Editorial Junio 2021 Jesús pérez marqués

 

Editorial Junio

Jesús Pérez Marqués

 

 

Hoy el postre es que me calle, ni mejor, ni peor. Ni enemigo ni amigo, ni de amor ni de ayer ni del hoy.

Baya dilema para seguir en la frecuencia ajena que habéis sintonizado en todos los canales. Dejar alguno libre para oír otra cosa, o dejar a los poetas y filósofos muertos y no para distorsionar sentidos. Que al menos quede algo, donde amarrarse a un hilo y seguir estirando, aunque sea muy fino. Si el ovillo es muy gordo, más recorrido donde buscar respuestas que tengan sentido.

Aunque ya no se lleve, aunque no esté de moda, aunque sea distinto Babel quedo en historia y una historia de hoy, me hace ponerle fecha al recorrido, cuando nunca se sabe, cuando todo está escrito, yo me pongo a pensar, si tiro la toalla o sigo, si me pongo la vacuna o me vuelvo negacionista. El diluvio universal, la caída de Roma, el Rey de los Unos o una tila a las cinco para calmar el efecto del Brexit.
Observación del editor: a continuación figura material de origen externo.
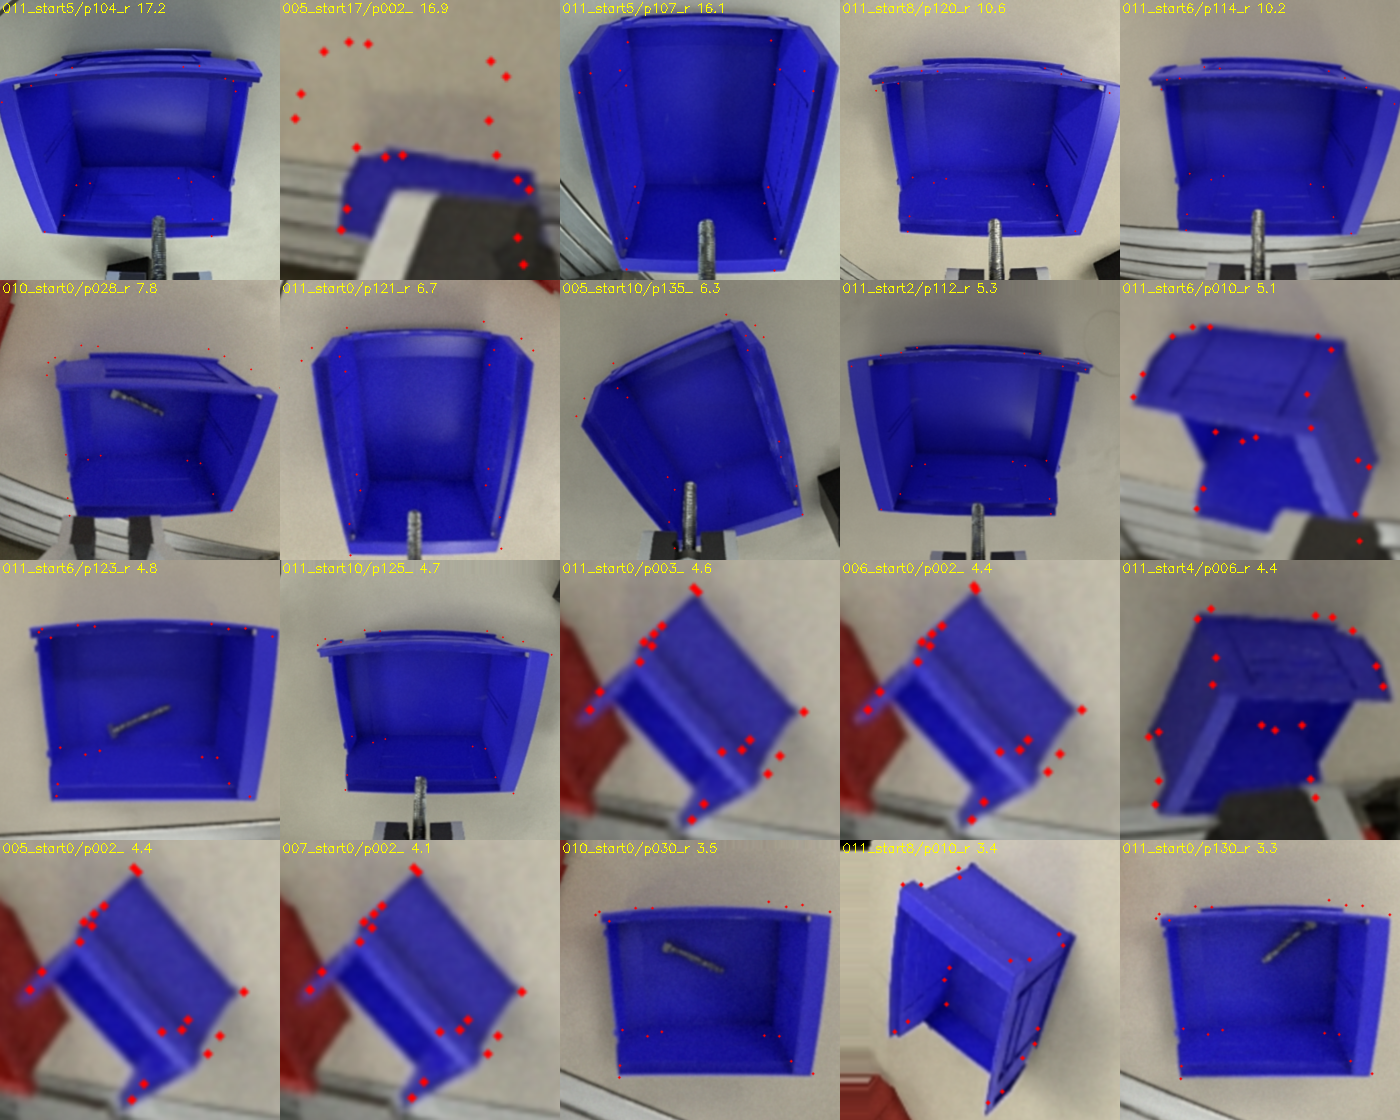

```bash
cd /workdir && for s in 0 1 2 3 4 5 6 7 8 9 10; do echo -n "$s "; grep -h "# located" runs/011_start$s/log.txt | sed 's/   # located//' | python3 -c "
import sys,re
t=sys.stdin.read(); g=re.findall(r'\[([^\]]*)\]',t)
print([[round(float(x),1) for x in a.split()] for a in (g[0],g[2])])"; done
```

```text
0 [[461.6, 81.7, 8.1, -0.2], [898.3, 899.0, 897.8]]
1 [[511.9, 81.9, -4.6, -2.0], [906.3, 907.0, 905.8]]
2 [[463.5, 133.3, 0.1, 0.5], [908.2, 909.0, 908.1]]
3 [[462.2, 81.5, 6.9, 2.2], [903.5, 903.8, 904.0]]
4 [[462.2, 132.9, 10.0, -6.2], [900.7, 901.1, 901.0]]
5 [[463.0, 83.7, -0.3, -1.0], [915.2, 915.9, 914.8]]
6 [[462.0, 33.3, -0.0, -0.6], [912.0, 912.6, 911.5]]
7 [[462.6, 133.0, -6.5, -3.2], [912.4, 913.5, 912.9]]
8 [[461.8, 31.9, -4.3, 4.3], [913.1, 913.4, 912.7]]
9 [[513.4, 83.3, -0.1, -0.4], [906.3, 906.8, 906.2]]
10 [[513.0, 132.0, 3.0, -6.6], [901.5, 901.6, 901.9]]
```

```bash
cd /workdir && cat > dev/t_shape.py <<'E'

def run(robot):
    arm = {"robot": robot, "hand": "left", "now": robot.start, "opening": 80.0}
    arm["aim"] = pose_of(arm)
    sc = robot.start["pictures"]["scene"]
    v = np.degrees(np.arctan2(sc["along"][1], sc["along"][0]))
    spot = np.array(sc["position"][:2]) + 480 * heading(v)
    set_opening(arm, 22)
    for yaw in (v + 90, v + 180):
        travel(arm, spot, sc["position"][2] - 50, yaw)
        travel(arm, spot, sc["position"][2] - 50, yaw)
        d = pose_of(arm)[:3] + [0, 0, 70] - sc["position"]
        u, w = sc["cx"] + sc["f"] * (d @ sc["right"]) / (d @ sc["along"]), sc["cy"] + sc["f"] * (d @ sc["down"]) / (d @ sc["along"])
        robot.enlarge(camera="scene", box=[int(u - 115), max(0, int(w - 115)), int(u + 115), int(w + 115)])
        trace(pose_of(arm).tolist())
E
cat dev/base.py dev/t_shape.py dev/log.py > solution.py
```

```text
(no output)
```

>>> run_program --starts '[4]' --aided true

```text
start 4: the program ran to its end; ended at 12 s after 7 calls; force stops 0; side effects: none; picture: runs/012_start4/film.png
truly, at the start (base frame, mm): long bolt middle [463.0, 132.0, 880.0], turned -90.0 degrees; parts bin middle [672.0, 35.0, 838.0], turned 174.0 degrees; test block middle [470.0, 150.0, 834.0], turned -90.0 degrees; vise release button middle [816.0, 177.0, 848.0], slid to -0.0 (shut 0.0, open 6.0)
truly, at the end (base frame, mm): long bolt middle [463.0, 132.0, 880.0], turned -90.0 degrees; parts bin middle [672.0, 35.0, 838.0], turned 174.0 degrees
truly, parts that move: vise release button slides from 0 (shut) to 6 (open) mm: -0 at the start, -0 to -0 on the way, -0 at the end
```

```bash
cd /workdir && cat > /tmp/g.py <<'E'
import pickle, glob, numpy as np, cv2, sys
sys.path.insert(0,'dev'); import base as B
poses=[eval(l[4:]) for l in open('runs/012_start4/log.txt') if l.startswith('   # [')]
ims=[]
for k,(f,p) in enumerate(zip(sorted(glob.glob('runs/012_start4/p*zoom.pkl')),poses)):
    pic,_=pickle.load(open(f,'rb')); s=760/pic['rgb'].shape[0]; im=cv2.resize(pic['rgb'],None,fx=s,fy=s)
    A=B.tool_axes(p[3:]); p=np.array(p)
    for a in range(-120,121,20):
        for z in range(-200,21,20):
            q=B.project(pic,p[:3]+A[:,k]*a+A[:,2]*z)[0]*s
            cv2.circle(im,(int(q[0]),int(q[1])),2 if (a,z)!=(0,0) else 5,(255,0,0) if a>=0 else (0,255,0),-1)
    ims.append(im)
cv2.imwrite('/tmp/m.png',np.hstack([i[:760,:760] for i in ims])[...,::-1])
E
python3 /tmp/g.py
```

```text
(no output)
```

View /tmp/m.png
Sera que me han tocado, como a la mayoría y ando dando tumbos en lo que se, en lo que soy, en lo que sabía, o es un mero cabreo por no tomar las riendas y decir “hasta luego Lucas.”

Que a Él no le puedo fallar, ni se me ocurriría, pero a ti si, Si, y esa es la cuestión que el Covid 19 ya está trayendo bastante presión como para echarle más piedras a tu mochila, que si lo miras bien es la tuya y la suya no la mía.

Eso lo convierte es historias propias, quien lo diría, tanto dolor almacenado sin salida.

Tanta salida con restricciones y mascarilla que olvidamos la historia que será historia como tantas otras en la vida.

Al final habéis conseguido que me calle, que lo deje todo en un mero cabreo sabiendo que las piedras las tiran lo feos, provocados por los guapos que esconden la mano luego, como lo feos. Y luego decir como siempre (Yo no he sido) tan solo te lo he propuesto. TU HAS CAIDO.

Como ya dije un día, el equilibrio del desequilibrio, para que lo diría si no se ve en la tv y en otros medios no se mira. También dije que era otra cosa y aun no llovía.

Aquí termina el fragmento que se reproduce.